XXXVIII. Сатурн[106]
Что на свете может сравниться с твоим аппетитом? Сожрав шестого, пожираешь свое седьмое дитя; а когда перестаешь пережевывать, когда в безбрежном мраке необъятной гротоподобной пасти еще долго разносится эхо похрустывающих косточек маленького плечика, похрумкивания пальчиков, когда слюна вместе с кровью ведрами переливается по проворно снующему языку, начинаешь сплевывать, оглушающе громко отрыгивать и материть обезглавленное тело – своими здоровенными пальцами стискиваешь его до белизны костяшек, до разрыва детской кожицы, из-под пальцев струится густая, светлая кровь. «Размазня, импотент недоделанный, идиот, – говоришь, – лоботряс, слабак, ничтожество, – говоришь, – псих, ублюдок, художничек вшивый». Отхаркиваешься и отплевываешься, и снова вгрызаешься, до самого локотка, рвешь зубами куски мяса, сухожилия, лоскуты кожи. «Взгляни, как ты разожрался, совсем как баба, взгляни на свою откормленную задницу, как у самой последней дебелой девахи, ну, пошевеливайся же, брыкайся! А ты – ни хрена, ноги свесил, рук нету, головы нету, как теперь нажрешься, утроба ты ненасытная! Будь же мужчиной! Будь мужчиной!»
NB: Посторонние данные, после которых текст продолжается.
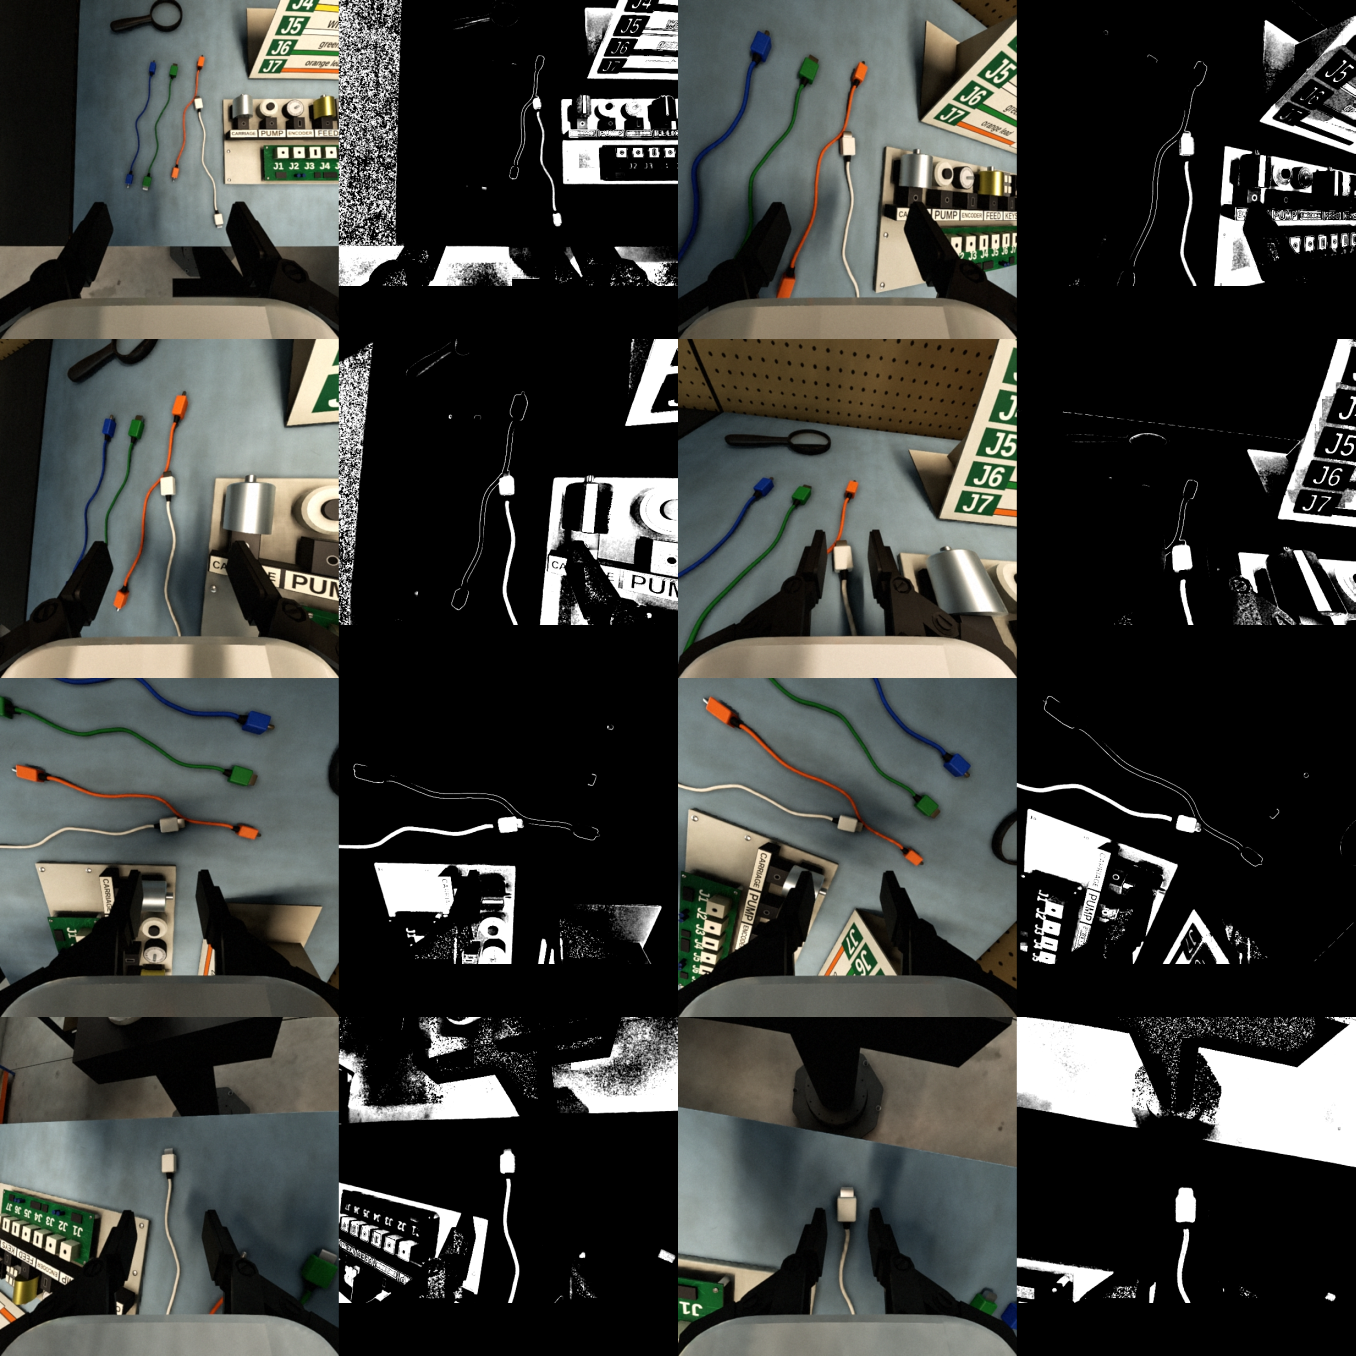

И, дрожа, как в лихорадке, весь измусоленный, трясешь меня, а ноги мои бьются об исполинскую, дыбом стоящую дрыну. И чем больше ты пожираешь, тем мощнее вздымается она, наперекор всему миру, наперекор всему мраку, который ты задушишь в своих объятиях, задрючишь и сожрешь. Перетрахаешь всех без исключения – и женщин, и мужчин; семя твое – что капли кислоты для протравки медных пластин, – там, где упадет, въестся глубоко-глубоко; а потом махнешь еще парочку портретов, купишь участок земли, проглотишь обед из четырех блюд, подстрелишь куропаток и зайца, вырежешь изысканный «Капричос», отшерстишь прислугу, а сразу после нее и смугляночку из трактира, что позировала тебе в качестве Пресвятой Девы, – нет-нет, минуточку, сперва заслонишь тряпкой икону нашей Сарагосской Богоматери да выпьешь на бегу чашку шоколада, набросишь эскиз головки цесарки для натюрморта – и вот ты уже возвращаешься, утюжишь смуглянку, отгрызаешь мне второе плечо, посылаешь похотливое письмо некоему приятелю, на секунду вырываешься из своей сатурнической мастерской, дабы обрюхатить женушку, после чего, еще до предвечерья, заканчиваешь огромную героическую аллегорию, насвистывая сарсуэлу и вставляя за ленточку цилиндра одну свечу за другой по мере их догорания.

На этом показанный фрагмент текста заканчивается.